Dans le pire des cas, l’étiquette HP est posée sur un enfant sur la base unique de critères qualitatifs, sans identification sérieuse et parfois au détriment d’autres troubles (anxiété,  TDAH, dyspraxie…) et l’enfant ne reçoit pas le soutien adapté. C’est malheureusement ce qui est pratiqué par certaines personnes (voir un exemple frappant dans le reportage, vers la onzième minute, de la RTBF ici).

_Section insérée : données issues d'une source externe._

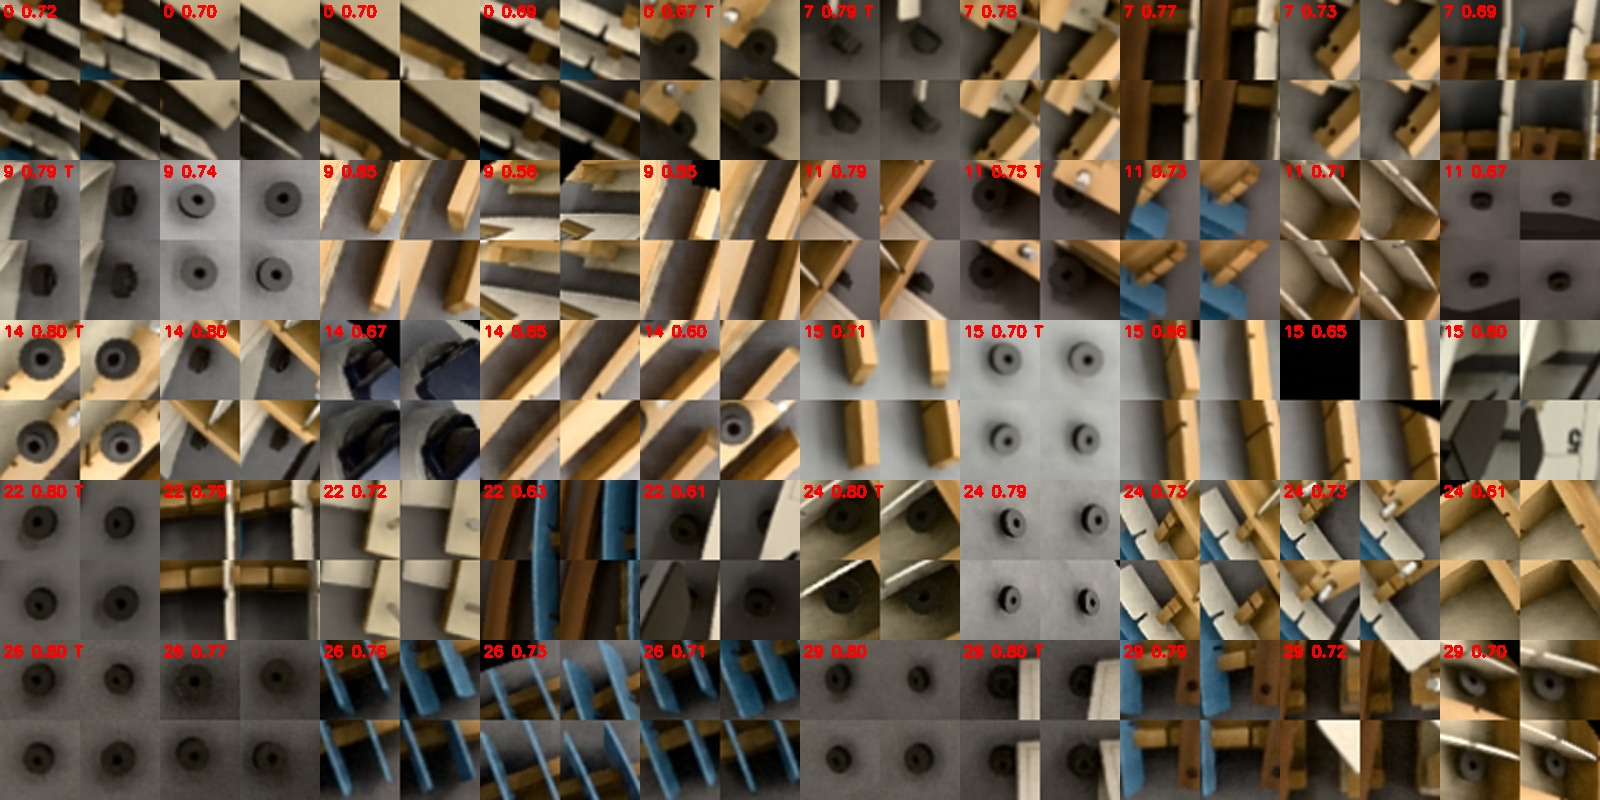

Par ailleurs, même si on ne prend que les critères intellectuels, on ne peut pas dire qu’il existe un « fonctionnement HP » type (ex: raisonnement global plutôt que séquentiel etc.). En effet, il peut y avoir de multiples profils intellectuels. Affirmer que les « HP » sont comme ciou comme cela, n’a aucun sens puisqu’il ne s’agit pas d’une maladie ou d’un trouble du développement comme l’autisme, par exemple.

Source de difficultés?

Il existe actuellement une tendance à pathologiser le HP dans les médias, les livres grand public ou même dans les écoles. Or, les recherches scientifiques bien conçues ne mettent pas en évidence davantage de troubles (comme l’anxiété ou la dépression) chez les personnes avec HP (voir Gauvrit, 2017).

Comme souligné plus haut, c’est le contexte dans lequel s’inscrivent les hautes capacités intellectuelles qu’il est essentiel de prendre en compte pour comprendre les difficultés d’une personne. De manière générale, le bien-être d’une personne dépend fortement de l’environnement dans lequel elle évolue, des opportunités qu’elle a de se réaliser et de ses autres caractéristiques personnelles (ex: habiletés sociales, gestion des émotions, personnalité, capacités attentionnelles, motivation, persévérence…). Quand une personne vit des difficultés, les causes peuvent être en lien avec ses hautes capacités intellectuelles… mais pas forcément.

Des capacités qui s’écartent fortement de la norme peuvent mener à un décalage avec les autres et à des difficultés d’adaptation scolaire ou professionnelle. Ainsi, un enfant extrêmement doué dans un ou plusieurs domaines scolaires peut s’ennuyer en classe et perdre sa motivation s’il ne reçoit pas de défis intellectuels adaptés à ses aptitudes.

A l’adolescence, certains, malgré leurs grandes facilités pour apprendre, se retrouvent en échec. Une des raisons peut être liée au fait que ces jeunes ont appris sans jamais devoir travailler (notamment à l’école primaire) et n’ont donc pas encore développé de stratégies particulières pour apprendre. Ils peuvent aussi avoir intégré la fausse croyance selon laquelle on peut réussir sans travailler quand on est intelligent. Or, de façon intéressante, des études ont montré que les jeunes à haut potentiel qui ont cette croyance ont tendance à être plus souvent en échec (voir Brasseur & Cuche, 2017). En effet, à partir d’un certain stade de la scolarité, l’intelligence seule ne suffit pas pour réussir. Il faut aussi avoir développé d’autres compétences comme la persévérance, l’autocontrôle, la planification, l’organisation, la gestion des émotions et de la motivation…

Pour conclure, rappelons encore une fois que tous ces exemples de difficultés ne sont pas spécifiques aux personnes à haut potentiel et peuvent se rencontrer chez bon nombre de jeunes. Rappelons également que le HP n’a rien d’une pathologie et que de nombreuses personnes ayant manifestement de hautes capacités intellectuelles se portent bien.